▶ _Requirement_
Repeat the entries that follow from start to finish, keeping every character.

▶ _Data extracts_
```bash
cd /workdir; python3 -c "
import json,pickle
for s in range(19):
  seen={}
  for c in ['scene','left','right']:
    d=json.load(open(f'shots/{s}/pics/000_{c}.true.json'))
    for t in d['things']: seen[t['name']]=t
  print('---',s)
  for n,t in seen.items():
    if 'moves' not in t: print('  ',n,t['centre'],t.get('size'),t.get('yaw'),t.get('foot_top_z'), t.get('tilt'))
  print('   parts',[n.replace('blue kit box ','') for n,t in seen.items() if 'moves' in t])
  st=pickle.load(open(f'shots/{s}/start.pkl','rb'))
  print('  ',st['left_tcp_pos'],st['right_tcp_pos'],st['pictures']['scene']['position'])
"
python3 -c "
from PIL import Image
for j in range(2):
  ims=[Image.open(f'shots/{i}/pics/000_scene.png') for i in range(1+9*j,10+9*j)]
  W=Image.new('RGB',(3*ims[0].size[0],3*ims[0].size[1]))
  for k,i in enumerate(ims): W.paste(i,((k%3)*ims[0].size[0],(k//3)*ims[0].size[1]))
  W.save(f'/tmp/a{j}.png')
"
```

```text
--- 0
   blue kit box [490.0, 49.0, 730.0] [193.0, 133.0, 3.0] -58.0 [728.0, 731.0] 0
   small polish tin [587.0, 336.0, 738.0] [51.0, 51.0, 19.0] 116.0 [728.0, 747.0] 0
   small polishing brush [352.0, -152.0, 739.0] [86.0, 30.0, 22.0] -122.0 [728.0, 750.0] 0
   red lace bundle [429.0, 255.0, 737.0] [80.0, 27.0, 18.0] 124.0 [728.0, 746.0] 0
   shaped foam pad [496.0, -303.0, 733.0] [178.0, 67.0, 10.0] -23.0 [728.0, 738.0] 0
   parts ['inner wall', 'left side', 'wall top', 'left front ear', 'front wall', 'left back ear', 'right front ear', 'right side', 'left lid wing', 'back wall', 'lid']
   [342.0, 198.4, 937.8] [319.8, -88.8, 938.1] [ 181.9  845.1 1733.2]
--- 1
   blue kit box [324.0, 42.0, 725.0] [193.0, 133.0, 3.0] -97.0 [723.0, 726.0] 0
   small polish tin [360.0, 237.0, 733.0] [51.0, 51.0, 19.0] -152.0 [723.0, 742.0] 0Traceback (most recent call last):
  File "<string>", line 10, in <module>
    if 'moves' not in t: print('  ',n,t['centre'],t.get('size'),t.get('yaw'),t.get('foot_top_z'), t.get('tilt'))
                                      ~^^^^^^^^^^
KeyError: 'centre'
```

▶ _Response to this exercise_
```bash
cd /workdir; python3 -c "
import json,pickle
for s in range(19):
  seen={}
  for c in ['scene','left','right']:
    d=json.load(open(f'shots/{s}/pics/000_{c}.true.json'))
    for t in d['things']: seen[t['name']]=t
  print('---',s)
  for n,t in seen.items():
    if 'moves' not in t: print('  ',n,t['centre'],t.get('size'),t.get('yaw'),t.get('foot_top_z'), t.get('tilt'))
  print('   parts',[n.replace('blue kit box ','') for n,t in seen.items() if 'moves' in t])
  st=pickle.load(open(f'shots/{s}/start.pkl','rb'))
  print('  ',st['left_tcp_pos'],st['right_tcp_pos'],st['pictures']['scene']['position'])
"
python3 -c "
from PIL import Image
for j in range(2):
  ims=[Image.open(f'shots/{i}/pics/000_scene.png') for i in range(1+9*j,10+9*j)]
  W=Image.new('RGB',(3*ims[0].size[0],3*ims[0].size[1]))
  for k,i in enumerate(ims): W.paste(i,((k%3)*ims[0].size[0],(k//3)*ims[0].size[1]))
  W.save(f'/tmp/a{j}.png')
"
```

```text
--- 0
   blue kit box [490.0, 49.0, 730.0] [193.0, 133.0, 3.0] -58.0 [728.0, 731.0] 0
   small polish tin [587.0, 336.0, 738.0] [51.0, 51.0, 19.0] 116.0 [728.0, 747.0] 0
   small polishing brush [352.0, -152.0, 739.0] [86.0, 30.0, 22.0] -122.0 [728.0, 750.0] 0
   red lace bundle [429.0, 255.0, 737.0] [80.0, 27.0, 18.0] 124.0 [728.0, 746.0] 0
   shaped foam pad [496.0, -303.0, 733.0] [178.0, 67.0, 10.0] -23.0 [728.0, 738.0] 0
   parts ['inner wall', 'left side', 'wall top', 'left front ear', 'front wall', 'left back ear', 'right front ear', 'right side', 'left lid wing', 'back wall', 'lid']
   [342.0, 198.4, 937.8] [319.8, -88.8, 938.1] [ 181.9  845.1 1733.2]
--- 1
   blue kit box [324.0, 42.0, 725.0] [193.0, 133.0, 3.0] -97.0 [723.0, 726.0] 0
   small polish tin [360.0, 237.0, 733.0] [51.0, 51.0, 19.0] -152.0 [723.0, 742.0] 0Traceback (most recent call last):
  File "<string>", line 10, in <module>
    if 'moves' not in t: print('  ',n,t['centre'],t.get('size'),t.get('yaw'),t.get('foot_top_z'), t.get('tilt'))
                                      ~^^^^^^^^^^
KeyError: 'centre'
```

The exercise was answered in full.